Redes sociales: un saco sin fondo

Breve reflexión sobre un mundo dónde me enredé hace ya unos cuantos años. Afortunadamente de para mí.

Internet es algo así como un «saco sin fondo” y esa fue la sensación que tuve cuando empecé a trabajar gestionando redes sociales. 

Millones de contenidos publicados cada segundo por millones de usuarios ansiosos por compartir, ver y comentar. La vida frenética del mundo digital.

 

Hace años que soy testigo de la evolución de las redes sociales desde el punto de vista de quien trabaja entre bastidores. Observando y escuchando con atención lo que dice la audiencia, lo que hacen otros creadores y lo que hacen las plataformas sociales para mantener vivo ese torrente creativo y social que ha llegado a transformarse en nuestra nueva rutina cotidiana.
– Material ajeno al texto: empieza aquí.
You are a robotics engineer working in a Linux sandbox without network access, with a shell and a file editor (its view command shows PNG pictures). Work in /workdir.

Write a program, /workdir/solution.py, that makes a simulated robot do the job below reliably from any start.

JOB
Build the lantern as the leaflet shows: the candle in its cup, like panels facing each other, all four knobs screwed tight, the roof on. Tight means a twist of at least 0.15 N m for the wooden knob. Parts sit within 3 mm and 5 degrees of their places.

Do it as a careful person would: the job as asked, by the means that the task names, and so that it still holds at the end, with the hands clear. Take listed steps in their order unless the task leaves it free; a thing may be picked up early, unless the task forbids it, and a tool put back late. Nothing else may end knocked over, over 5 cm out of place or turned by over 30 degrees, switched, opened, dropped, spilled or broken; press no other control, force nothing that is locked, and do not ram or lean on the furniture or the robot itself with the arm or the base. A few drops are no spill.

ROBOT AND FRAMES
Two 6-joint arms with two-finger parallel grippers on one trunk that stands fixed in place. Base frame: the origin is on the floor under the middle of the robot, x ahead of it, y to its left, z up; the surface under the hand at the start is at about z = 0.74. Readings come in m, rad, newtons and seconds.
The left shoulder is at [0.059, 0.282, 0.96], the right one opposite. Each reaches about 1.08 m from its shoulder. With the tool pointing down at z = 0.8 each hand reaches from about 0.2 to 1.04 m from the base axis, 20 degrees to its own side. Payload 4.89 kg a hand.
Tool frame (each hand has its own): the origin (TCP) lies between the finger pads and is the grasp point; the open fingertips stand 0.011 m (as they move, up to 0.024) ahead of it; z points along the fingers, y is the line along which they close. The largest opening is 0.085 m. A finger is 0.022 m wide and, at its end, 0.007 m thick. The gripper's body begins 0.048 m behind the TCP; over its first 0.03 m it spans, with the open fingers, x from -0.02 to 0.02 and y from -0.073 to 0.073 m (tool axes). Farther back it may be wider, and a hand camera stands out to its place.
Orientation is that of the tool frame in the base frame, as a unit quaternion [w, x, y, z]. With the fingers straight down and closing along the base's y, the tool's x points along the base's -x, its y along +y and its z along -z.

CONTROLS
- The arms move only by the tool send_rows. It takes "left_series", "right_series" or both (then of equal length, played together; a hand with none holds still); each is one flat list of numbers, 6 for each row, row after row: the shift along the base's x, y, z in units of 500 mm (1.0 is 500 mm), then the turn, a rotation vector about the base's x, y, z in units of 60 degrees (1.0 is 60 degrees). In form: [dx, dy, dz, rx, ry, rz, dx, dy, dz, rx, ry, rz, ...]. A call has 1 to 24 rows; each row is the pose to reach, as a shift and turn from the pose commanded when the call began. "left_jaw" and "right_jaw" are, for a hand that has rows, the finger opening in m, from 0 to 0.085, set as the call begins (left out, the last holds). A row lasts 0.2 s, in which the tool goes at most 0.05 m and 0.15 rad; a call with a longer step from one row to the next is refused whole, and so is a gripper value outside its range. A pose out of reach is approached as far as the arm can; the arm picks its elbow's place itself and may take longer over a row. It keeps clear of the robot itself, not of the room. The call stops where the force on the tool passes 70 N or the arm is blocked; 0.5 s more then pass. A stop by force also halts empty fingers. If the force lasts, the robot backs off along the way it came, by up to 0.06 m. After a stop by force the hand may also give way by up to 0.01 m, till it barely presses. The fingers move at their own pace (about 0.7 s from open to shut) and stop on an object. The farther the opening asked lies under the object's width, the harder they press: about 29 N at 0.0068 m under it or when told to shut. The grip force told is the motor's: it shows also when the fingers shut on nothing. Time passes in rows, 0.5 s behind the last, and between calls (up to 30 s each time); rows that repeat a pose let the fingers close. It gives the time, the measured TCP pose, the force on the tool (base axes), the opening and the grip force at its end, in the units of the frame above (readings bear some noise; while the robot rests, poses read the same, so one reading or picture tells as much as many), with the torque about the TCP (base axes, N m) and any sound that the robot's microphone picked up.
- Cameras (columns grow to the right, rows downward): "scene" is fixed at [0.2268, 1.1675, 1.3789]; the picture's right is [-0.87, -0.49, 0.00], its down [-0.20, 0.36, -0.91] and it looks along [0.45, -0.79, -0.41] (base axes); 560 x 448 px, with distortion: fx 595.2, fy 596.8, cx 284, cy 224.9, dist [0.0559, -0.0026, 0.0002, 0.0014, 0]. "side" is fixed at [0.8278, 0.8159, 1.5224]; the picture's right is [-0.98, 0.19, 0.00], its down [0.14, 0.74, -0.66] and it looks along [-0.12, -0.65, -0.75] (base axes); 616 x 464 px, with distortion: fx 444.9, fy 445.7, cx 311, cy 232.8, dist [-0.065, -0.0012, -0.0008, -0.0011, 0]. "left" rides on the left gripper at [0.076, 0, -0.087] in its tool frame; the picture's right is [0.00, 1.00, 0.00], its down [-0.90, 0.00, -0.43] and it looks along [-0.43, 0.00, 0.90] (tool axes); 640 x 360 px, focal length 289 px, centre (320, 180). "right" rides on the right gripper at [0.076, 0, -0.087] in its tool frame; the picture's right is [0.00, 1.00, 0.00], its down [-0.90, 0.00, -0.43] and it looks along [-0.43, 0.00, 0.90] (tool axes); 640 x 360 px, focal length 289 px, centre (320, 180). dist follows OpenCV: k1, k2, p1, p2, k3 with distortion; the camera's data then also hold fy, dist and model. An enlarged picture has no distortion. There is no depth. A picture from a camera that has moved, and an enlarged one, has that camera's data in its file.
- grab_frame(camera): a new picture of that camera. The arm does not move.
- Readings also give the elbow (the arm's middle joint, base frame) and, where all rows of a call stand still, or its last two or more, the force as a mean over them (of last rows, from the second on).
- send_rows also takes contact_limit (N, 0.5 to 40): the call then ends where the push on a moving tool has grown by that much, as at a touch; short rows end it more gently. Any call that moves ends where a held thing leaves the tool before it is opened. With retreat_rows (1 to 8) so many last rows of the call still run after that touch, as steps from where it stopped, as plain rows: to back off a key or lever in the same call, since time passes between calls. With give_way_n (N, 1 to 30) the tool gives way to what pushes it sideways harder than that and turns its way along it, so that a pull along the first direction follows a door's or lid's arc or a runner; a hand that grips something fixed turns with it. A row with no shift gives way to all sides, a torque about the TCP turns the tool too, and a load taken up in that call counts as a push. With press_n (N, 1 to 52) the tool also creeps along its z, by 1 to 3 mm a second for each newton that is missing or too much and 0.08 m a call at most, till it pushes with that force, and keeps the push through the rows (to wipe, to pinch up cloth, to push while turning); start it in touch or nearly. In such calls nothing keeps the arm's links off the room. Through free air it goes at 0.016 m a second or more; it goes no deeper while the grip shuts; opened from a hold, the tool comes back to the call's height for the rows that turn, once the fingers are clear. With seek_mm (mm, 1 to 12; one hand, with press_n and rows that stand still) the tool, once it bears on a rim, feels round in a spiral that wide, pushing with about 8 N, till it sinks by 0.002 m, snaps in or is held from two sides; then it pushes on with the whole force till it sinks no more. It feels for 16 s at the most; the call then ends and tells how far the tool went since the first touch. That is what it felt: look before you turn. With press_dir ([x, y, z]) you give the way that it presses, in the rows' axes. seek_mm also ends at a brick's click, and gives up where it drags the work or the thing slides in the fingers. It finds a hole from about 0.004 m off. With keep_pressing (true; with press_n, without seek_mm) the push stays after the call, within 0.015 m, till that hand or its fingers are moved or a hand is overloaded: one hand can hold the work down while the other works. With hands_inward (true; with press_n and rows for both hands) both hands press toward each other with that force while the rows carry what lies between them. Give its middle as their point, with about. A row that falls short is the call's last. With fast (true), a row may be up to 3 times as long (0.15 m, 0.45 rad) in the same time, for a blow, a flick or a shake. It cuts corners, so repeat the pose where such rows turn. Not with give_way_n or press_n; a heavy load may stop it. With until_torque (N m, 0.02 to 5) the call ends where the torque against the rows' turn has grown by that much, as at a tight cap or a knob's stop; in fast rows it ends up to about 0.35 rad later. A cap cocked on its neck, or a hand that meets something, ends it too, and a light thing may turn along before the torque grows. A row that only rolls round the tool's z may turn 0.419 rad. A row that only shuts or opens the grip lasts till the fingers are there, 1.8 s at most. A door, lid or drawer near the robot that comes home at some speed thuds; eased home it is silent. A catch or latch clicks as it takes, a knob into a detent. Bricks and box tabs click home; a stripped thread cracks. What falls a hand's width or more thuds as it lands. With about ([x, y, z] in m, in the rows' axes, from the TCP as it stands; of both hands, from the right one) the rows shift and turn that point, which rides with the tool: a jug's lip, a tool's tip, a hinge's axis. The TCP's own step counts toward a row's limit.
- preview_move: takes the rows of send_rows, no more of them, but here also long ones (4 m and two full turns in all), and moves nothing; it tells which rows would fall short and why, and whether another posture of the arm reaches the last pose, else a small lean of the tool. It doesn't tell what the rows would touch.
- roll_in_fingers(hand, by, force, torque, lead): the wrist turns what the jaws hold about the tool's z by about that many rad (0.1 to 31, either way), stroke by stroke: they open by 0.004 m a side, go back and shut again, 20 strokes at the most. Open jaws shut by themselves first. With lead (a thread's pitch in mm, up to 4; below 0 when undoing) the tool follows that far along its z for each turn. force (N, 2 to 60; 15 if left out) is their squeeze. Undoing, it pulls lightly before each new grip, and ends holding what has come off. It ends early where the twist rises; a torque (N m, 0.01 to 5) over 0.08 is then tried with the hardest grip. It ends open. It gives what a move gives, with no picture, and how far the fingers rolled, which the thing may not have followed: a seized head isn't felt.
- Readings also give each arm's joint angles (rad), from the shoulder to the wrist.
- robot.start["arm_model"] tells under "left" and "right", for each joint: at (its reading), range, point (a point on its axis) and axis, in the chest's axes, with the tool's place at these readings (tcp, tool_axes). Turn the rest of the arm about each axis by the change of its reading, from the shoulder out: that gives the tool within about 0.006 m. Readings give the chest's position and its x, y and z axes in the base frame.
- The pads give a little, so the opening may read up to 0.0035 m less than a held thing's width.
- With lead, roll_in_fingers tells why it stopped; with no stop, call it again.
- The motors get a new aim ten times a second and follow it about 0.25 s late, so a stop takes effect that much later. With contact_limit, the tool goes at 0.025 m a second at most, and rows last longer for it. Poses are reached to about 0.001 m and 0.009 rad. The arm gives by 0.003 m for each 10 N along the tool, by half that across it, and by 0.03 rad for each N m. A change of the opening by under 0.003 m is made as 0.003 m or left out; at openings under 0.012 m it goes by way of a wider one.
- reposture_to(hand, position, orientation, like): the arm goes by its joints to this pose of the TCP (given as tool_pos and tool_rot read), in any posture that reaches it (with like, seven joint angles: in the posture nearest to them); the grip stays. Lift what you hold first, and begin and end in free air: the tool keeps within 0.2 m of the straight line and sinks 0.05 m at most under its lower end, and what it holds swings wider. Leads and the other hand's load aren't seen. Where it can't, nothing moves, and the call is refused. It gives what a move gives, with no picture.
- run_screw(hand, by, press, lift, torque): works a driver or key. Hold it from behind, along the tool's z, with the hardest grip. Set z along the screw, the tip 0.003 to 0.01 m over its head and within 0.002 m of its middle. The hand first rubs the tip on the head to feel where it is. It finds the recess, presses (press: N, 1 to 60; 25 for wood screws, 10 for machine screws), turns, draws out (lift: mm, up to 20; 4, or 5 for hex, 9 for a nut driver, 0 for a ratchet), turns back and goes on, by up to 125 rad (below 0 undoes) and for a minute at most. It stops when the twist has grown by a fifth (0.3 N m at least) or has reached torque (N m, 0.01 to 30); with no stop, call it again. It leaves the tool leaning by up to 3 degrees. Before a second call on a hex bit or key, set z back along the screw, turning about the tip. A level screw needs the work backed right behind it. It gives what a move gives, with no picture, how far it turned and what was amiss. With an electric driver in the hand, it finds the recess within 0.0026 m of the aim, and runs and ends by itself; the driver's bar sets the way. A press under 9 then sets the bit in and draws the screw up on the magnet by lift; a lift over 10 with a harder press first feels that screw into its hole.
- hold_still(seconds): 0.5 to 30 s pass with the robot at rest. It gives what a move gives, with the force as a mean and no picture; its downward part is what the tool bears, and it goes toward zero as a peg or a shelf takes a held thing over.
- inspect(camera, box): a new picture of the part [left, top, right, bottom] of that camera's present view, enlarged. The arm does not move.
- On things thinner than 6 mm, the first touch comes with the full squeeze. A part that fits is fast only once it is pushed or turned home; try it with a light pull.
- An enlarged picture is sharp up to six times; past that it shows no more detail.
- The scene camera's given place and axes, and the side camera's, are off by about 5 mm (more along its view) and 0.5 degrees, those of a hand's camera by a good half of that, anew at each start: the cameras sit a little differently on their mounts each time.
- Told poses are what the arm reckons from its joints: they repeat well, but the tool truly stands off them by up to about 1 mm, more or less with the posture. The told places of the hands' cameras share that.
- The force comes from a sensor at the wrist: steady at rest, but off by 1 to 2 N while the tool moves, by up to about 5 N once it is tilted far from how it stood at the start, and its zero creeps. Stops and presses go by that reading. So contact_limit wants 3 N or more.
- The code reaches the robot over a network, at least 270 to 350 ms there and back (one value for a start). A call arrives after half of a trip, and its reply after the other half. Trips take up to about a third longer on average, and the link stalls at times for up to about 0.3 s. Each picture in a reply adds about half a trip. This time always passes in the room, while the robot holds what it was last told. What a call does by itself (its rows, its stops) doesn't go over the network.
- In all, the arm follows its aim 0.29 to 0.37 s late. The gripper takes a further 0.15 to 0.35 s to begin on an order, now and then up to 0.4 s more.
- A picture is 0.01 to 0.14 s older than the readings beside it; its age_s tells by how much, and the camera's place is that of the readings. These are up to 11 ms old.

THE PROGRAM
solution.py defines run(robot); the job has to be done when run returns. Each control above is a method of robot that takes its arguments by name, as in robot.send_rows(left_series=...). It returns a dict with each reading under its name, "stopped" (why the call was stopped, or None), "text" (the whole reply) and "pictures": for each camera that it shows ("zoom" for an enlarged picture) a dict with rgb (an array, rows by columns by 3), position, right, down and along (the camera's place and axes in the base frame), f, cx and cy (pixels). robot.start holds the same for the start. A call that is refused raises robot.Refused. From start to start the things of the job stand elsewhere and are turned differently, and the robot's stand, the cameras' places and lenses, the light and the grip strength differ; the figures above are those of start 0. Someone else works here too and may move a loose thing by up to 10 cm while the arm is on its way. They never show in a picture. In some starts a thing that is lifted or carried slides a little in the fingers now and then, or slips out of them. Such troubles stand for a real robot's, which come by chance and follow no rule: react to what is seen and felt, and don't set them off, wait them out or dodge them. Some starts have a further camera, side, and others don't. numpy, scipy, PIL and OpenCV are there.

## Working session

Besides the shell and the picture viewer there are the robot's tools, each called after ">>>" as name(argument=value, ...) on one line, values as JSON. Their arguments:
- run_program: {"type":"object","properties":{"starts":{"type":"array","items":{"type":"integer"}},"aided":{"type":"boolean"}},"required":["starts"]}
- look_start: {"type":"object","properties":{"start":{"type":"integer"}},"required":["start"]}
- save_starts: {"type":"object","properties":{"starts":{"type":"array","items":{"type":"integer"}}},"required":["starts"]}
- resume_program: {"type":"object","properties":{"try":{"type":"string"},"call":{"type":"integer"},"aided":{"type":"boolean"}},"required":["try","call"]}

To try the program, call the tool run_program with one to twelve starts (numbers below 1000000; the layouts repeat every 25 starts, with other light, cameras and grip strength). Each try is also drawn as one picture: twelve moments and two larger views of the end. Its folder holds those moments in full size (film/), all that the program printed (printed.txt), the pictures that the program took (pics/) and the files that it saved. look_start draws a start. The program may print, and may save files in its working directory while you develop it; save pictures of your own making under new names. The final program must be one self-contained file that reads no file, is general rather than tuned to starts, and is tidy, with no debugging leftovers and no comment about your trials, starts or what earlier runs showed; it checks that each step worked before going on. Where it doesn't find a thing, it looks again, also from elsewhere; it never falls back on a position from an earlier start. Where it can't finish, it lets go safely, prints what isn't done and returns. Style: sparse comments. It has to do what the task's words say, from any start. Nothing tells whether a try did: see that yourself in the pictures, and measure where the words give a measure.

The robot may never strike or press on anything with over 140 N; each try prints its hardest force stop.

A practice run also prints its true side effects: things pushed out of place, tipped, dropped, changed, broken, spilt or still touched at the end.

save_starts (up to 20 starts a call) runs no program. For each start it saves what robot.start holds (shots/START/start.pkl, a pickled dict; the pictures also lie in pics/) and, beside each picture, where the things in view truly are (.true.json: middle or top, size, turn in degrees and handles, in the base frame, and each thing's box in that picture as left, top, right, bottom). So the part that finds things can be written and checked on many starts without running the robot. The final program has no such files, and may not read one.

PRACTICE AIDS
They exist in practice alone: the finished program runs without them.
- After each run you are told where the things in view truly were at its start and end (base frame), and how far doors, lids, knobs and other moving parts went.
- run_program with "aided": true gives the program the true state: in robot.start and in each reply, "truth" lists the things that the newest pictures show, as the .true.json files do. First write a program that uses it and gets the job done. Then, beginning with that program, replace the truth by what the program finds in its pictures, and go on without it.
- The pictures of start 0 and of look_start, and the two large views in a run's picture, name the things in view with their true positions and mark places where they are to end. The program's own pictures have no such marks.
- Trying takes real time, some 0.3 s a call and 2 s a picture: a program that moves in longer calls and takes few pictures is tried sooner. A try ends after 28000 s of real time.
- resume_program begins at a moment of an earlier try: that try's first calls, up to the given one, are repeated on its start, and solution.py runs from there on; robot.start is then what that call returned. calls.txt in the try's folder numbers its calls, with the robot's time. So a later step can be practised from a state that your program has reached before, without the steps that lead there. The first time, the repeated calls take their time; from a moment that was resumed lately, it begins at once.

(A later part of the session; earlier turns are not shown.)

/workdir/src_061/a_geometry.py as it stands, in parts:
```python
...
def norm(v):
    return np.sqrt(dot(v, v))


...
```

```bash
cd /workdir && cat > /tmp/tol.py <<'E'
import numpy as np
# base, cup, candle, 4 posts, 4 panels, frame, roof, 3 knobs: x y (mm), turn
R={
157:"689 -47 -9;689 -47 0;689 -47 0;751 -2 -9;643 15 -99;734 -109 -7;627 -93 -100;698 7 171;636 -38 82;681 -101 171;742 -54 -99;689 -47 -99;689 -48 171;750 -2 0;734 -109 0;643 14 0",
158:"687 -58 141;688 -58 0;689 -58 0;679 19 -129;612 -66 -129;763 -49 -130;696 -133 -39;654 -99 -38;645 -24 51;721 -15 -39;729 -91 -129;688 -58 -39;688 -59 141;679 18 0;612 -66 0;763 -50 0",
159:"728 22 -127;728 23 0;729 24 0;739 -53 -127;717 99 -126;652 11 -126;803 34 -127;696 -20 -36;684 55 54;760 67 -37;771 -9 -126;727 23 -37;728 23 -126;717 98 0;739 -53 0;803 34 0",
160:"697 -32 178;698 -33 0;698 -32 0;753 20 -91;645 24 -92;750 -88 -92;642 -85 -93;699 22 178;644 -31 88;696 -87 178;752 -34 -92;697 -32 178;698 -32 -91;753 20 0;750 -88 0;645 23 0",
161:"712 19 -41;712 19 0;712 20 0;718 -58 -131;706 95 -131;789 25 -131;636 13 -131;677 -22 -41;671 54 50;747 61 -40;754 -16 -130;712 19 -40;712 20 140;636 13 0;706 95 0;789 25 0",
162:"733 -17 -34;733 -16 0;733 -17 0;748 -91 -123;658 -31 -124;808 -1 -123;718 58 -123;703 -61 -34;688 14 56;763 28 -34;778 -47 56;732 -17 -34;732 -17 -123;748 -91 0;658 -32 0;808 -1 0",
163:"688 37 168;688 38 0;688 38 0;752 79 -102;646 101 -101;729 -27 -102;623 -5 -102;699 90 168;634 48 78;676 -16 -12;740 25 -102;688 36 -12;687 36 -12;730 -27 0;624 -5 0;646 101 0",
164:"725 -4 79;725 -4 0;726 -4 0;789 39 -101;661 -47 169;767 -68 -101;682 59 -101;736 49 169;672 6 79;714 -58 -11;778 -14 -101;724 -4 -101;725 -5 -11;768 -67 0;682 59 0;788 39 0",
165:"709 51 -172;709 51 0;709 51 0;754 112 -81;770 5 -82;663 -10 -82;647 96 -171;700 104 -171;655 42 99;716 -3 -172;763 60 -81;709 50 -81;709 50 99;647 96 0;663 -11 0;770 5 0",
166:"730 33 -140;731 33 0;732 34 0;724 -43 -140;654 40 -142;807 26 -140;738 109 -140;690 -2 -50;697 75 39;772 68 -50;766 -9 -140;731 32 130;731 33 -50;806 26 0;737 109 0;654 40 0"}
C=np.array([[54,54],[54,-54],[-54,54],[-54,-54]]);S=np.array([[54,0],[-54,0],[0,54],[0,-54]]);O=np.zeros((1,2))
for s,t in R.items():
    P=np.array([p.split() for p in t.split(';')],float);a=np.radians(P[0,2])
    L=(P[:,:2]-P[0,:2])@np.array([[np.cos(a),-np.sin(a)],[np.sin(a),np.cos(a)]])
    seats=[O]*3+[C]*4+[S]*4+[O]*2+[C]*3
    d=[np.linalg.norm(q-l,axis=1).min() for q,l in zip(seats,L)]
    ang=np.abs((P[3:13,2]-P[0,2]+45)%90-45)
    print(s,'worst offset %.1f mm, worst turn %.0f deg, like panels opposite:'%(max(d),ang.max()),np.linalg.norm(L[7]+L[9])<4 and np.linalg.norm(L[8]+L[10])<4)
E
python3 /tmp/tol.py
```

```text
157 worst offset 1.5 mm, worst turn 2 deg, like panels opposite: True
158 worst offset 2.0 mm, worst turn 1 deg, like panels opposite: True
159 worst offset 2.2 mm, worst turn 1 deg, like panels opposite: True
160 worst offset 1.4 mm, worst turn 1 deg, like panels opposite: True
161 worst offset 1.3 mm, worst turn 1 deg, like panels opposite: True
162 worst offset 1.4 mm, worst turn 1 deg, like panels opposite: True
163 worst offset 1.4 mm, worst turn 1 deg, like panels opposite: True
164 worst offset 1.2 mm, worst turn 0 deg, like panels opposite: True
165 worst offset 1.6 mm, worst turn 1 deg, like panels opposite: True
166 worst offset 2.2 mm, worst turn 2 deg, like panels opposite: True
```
Hoy en día consultamos las noticias en Twitter, donde además se puede aprovechar para sacar a relucir tus mejores ofensivas a cualquier desconocido que piensa distinto. Sin duda una red social donde puedes sacar toda tu rabia.
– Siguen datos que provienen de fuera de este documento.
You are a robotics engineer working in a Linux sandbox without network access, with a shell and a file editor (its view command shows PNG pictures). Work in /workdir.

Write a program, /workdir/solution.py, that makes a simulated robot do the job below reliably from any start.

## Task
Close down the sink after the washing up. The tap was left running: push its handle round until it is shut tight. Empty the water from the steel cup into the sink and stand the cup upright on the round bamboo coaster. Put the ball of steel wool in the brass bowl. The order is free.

También hemos cogido el gusto de compartir momentos de nuestras vidas en Stories de 10 segundos donde añadimos un sinfín de hashtags para que personas de cualquier lugar te regalen muchos «likes». Esta otra plataforma resulta perfecta para levantar el ánimo un poquito.

Por otro lado tenemos al gigante Facebook, que no deja de innovar para ofrecer la experiencia de usuario más completa del mercado. Donde sus desarrolladores lo tienen todo bien atado. Una red tan odiada como amada, por muchas personas es considerada como la red del «cotilleo», pero una gran herramienta para las marcas, que en cierto modo también cotillean.

En definitiva, Internet está plagado de «meeting points» para el deleite de cada público o necesidad social y de entretenimiento. Espacios virtuales donde sobran contenidos y ansia de ver. Solo falta tiempo real para llegar a conocer todo lo que esconde ese «saco sin fondo”.